Le lecteur familier des romans de Murakami reconnaîtra un cheminement qu’il connaît bien. Il y retrouvera les obsessions de l’écrivain, ces motifs qui reviennent de livre en livre ou qu’il décline inlassablement au sein d’un même ouvrage. Les rapports amoureux et sexuels sont centraux ici, et abordés sans détour, au point que la censure chinoise a pu s’émouvoir de certaines scènes. Les motifs récurrents sont là. Comme cette obsession du narrateur pour la poitrine à peine développée de sa petite sœur disparue, qui ressurgit dans ses conversations avec Marié. Rien de sexuel ni de malsain dans ce motif: «Je suis seulement en quête de certaines images intérieures, des scènes particulières, qui ont été perdues et qui ne reviendront plus jamais», dit le narrateur. Murakami, comme à son habitude, tisse, dans Le meurtre du commandeur, un réseau de correspondances et d’échos qui lui sont propres.

Une image ensevelie
Mais la grande affaire de ce roman-là, c’est la création et l’incarnation des histoires, des personnages et des êtres. Le personnage du peintre donne la possibilité à Haruki Murakami d’évoquer le processus créatif. Que se passe-t-il lorsque l’on crée? D’où viennent les idées? Où vont-elles? «Oui, naturellement, c’est vous qui avez peint cette toile. C’est vous qui l’avez créée, par votre propre talent. Mais en même temps, en un sens, vous avez découvert cette peinture. Cette image ensevelie au fond de vous, vous l’avez dégagée, vous l’avez extraite de force, vous l’avez exhumée, pourrait-on dire peut-être. Ne le pensez-vous pas?» l’interroge M. Menshiki en découvrant le portrait qu’a fait de lui le narrateur. Avant d’ajouter: «Dans de nombreux cas, les idées excellentes tirent leur origine de pensées qui surgissent des ténèbres sans même avoir de fondement», c’est «comme un tremblement de terre qui se produit dans les profondeurs de la mer».

Un papillon rare
Haruki Murakami veut aussi capter ce qui se passe dans les moments de pure création: «Sans plan ni objectif, je suivis l’idée, telle qu’elle avait surgi naturellement en moi. Comme un enfant qui court après un papillon rare dans les champs, sans même regarder où il met les pieds.» Et aussi: «Le plus important était de ne pas penser. Je coupais autant que je le pus le circuit de mes pensées, ajoutais sans compter cette couleur dans la composition.»

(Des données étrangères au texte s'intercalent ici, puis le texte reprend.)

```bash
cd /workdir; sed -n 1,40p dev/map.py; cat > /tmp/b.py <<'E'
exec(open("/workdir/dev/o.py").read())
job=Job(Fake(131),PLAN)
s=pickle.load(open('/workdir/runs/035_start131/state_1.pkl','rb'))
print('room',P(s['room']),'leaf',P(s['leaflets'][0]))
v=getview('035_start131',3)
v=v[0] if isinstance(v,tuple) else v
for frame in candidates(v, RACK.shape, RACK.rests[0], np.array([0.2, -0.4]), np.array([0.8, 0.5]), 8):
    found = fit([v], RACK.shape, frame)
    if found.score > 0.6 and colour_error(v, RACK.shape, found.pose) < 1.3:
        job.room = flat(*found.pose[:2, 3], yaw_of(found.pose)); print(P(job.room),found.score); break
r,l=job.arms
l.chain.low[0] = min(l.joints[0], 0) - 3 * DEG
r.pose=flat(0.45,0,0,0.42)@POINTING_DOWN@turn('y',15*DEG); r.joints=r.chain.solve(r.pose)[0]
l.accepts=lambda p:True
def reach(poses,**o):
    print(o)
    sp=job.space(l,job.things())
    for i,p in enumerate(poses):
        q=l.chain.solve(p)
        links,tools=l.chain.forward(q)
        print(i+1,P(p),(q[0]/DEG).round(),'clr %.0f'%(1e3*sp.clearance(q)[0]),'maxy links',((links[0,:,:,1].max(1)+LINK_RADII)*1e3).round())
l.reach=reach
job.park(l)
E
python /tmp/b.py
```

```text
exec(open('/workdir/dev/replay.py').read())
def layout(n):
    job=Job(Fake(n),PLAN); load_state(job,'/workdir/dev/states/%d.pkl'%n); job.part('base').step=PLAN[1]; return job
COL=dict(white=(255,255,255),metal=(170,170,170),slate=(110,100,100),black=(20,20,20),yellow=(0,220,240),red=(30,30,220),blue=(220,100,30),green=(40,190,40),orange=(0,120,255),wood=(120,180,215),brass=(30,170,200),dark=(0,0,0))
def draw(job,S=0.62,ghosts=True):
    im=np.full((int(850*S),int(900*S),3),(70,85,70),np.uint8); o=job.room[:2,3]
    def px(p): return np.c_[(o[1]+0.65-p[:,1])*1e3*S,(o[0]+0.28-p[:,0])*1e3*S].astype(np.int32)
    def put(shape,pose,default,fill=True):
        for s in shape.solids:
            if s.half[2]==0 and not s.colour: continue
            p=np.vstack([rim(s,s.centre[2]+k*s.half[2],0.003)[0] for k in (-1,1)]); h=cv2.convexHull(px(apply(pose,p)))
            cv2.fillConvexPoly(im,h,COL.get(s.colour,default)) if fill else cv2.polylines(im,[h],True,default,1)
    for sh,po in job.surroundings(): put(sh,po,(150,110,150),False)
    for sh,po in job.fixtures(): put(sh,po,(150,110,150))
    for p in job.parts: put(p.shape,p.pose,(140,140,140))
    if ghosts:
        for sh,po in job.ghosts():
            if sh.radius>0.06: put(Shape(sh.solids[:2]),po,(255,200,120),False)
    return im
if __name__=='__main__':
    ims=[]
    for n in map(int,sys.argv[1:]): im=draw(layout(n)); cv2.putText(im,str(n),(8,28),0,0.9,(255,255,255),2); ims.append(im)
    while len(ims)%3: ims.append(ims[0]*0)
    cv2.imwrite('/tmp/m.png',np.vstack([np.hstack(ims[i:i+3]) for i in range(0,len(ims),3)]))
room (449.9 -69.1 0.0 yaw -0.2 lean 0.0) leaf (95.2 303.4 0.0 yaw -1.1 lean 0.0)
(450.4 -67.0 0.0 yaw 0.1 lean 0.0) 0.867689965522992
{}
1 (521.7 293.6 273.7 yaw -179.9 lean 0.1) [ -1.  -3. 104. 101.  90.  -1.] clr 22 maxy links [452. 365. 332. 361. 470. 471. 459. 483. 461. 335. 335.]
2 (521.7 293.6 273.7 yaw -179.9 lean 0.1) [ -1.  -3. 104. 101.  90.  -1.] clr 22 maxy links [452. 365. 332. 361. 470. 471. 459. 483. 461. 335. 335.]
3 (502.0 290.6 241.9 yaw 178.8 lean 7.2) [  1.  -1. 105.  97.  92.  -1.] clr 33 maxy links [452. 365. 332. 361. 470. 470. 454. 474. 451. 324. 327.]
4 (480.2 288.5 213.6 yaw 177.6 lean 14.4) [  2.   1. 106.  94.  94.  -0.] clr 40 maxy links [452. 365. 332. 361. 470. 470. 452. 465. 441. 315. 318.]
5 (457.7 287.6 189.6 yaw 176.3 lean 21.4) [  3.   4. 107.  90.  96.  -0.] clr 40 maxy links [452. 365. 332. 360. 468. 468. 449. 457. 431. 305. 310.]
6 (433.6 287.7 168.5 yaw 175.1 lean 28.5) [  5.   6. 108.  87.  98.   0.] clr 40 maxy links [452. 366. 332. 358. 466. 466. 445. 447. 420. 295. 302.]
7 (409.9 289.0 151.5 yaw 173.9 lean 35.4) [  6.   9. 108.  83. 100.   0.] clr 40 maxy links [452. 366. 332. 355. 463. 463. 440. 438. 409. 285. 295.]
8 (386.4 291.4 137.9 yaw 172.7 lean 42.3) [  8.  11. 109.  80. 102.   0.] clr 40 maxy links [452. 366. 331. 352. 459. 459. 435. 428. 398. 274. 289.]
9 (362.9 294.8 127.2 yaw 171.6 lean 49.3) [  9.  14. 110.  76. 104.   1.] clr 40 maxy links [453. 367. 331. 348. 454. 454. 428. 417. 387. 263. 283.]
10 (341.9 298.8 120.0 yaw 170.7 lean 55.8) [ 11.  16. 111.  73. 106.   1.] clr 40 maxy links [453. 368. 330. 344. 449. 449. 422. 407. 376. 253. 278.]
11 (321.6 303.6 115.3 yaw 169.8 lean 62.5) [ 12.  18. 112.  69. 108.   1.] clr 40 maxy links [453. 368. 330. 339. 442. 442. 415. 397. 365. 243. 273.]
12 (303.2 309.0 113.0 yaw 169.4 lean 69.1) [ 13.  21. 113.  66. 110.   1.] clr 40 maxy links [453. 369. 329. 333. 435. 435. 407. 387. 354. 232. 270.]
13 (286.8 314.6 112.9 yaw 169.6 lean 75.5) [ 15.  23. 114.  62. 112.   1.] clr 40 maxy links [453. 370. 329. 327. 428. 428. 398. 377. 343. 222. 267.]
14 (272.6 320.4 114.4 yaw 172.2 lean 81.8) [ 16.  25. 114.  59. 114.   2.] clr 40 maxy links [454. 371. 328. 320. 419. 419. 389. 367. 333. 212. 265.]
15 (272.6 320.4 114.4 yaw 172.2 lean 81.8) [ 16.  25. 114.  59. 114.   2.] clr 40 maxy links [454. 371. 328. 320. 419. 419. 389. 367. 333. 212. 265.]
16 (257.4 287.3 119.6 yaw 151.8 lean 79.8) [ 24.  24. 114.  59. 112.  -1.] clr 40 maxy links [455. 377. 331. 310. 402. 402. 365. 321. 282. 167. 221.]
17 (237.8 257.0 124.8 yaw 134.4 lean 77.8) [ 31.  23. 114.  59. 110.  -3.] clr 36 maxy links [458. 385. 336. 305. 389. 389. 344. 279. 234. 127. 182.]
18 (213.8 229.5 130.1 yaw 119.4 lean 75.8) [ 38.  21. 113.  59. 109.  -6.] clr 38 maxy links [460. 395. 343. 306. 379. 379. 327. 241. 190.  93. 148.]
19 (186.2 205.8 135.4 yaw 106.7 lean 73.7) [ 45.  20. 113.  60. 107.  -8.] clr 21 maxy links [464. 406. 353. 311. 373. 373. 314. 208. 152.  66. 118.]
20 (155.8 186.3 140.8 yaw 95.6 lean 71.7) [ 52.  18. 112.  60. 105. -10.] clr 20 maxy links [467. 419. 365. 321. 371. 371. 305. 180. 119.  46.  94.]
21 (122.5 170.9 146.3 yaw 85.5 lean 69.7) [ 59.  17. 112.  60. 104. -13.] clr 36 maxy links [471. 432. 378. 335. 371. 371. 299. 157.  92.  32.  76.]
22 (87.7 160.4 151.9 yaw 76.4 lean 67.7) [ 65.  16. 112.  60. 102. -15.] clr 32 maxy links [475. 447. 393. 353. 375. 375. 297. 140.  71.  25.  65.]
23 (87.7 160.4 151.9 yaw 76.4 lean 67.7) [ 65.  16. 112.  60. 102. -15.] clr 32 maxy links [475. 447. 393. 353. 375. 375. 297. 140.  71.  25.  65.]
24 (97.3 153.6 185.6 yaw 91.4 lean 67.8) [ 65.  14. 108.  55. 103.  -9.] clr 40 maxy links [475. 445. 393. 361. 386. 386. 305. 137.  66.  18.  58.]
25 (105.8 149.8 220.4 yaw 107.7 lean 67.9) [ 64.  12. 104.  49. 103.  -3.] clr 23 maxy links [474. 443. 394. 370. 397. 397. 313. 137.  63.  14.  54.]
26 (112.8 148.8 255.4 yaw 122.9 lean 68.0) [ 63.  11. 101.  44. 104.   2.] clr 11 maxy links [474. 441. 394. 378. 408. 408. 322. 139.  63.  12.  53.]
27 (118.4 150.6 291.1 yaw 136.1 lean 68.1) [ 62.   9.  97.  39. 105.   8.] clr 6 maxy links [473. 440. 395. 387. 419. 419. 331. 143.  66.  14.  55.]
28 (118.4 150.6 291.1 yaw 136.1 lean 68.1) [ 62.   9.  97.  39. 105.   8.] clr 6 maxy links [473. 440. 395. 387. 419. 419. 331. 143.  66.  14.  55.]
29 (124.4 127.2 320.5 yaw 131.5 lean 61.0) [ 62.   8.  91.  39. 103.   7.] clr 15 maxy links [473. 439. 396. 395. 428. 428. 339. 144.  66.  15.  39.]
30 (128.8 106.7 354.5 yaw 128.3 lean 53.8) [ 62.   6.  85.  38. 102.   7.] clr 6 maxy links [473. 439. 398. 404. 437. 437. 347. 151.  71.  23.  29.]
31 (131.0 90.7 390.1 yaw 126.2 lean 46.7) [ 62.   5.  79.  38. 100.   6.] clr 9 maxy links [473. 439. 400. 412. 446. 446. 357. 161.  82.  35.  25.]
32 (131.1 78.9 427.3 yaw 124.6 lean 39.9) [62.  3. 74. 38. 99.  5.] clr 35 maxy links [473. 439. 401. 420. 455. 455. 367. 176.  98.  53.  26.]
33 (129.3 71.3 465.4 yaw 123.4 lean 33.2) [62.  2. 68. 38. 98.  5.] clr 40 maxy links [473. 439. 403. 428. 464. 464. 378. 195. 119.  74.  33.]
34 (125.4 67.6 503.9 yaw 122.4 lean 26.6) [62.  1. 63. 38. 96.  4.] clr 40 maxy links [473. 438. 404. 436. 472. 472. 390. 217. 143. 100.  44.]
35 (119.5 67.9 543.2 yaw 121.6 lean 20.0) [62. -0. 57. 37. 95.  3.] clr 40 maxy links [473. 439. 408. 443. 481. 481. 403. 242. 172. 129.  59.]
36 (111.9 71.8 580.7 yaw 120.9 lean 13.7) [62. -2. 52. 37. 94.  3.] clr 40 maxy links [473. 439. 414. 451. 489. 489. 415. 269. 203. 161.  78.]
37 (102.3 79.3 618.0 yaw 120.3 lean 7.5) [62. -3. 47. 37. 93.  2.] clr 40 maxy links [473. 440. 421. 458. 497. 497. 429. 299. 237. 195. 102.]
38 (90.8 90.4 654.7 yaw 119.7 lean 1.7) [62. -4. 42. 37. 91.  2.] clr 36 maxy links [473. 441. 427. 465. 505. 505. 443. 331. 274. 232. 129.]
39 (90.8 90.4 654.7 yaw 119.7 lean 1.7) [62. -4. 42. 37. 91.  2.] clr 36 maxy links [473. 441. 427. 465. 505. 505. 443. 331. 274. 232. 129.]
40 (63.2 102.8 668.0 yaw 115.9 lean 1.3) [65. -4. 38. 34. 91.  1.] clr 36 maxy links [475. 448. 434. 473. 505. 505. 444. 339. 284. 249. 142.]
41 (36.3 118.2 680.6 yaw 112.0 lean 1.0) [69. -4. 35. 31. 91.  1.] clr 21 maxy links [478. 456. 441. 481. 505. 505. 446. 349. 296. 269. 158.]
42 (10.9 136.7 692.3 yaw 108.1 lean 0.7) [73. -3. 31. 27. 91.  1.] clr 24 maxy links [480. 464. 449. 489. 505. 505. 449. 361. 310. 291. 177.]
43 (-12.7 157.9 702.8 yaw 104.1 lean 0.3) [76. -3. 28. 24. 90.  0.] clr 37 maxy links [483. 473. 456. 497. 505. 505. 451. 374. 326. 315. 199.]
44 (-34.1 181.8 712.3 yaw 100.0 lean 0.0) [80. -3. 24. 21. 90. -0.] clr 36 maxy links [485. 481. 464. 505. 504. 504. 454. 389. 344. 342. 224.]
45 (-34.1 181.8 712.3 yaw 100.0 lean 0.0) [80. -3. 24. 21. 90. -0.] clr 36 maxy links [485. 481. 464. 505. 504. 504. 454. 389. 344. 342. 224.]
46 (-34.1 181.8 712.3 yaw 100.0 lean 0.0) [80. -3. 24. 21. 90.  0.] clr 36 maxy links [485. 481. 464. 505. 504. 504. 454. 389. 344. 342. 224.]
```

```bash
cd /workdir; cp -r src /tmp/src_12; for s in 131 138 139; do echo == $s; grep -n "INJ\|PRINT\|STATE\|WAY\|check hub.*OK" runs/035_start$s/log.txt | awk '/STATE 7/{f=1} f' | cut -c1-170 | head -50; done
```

Il y a dans la création un mystère qui nourrit l’étrangeté d’un livre où les idées surgissent et s’incarnent et finissent par s’installer sur votre canapé – «Une idée apparaît», voilà le titre du premier tome; un livre où des enfants naissent, engendrés par un rêve, à distance, à moins que ce ne soit par la matérialisation d’une métaphore: «La métaphore se déplace», c’est le titre du second tome.

Haruki Murakami explore aussi dans ce roman les liens entre l’art occidental – la musique classique, le mythe de don Juan, Alice au pays des merveilles, Les démons de Dostoïevski – et une perception japonaise du monde. Il s’empare de ces références pour les transformer, les malaxer à sa manière propre, mêlant ces thèmes d’Occident aux contes traditionnels japonais, les repeuplant de ses propres fantômes nippons, les détournant jusqu’à les rendre méconnaissables. Transversalité des arts, musique, incarnation, rythme et création, art occidental et vision japonaise, autant de sujets que le romancier explore dans ce livre-là. Mais aussi dans De la musique, recueil de conversations avec le chef d’orchestre japonais Seiji Ozawa que Belfond publie en parallèle, où l’écrivain questionne le musicien en amateur; où, hélas à de trop rares moments, il esquisse des liens entre musique et écriture.

Singulière texture
De quelle part du monde réel s’empare un romancier lorsqu’il écrit? Que reste-t-il des personnages de fiction une fois que le livre est refermé? Ce qu’on a lu ou écrit dans un roman peut-il avoir un effet sur nos vies? Autant de questions que soulève, en suivant le rythme captivant de la fable, Le meurtre du commandeur.

De quelle singulière étoffe sont faits les romans? On pourrait répondre avec le peintre de Murakami, lorsqu’il se retrouve aux prises avec des phénomènes inexpliqués: «Ce n’était peut-être pas de la réalité, mais ce n’était pas un rêve non plus. […] C’était quelque chose d’une texture tout autre que celle du rêve.»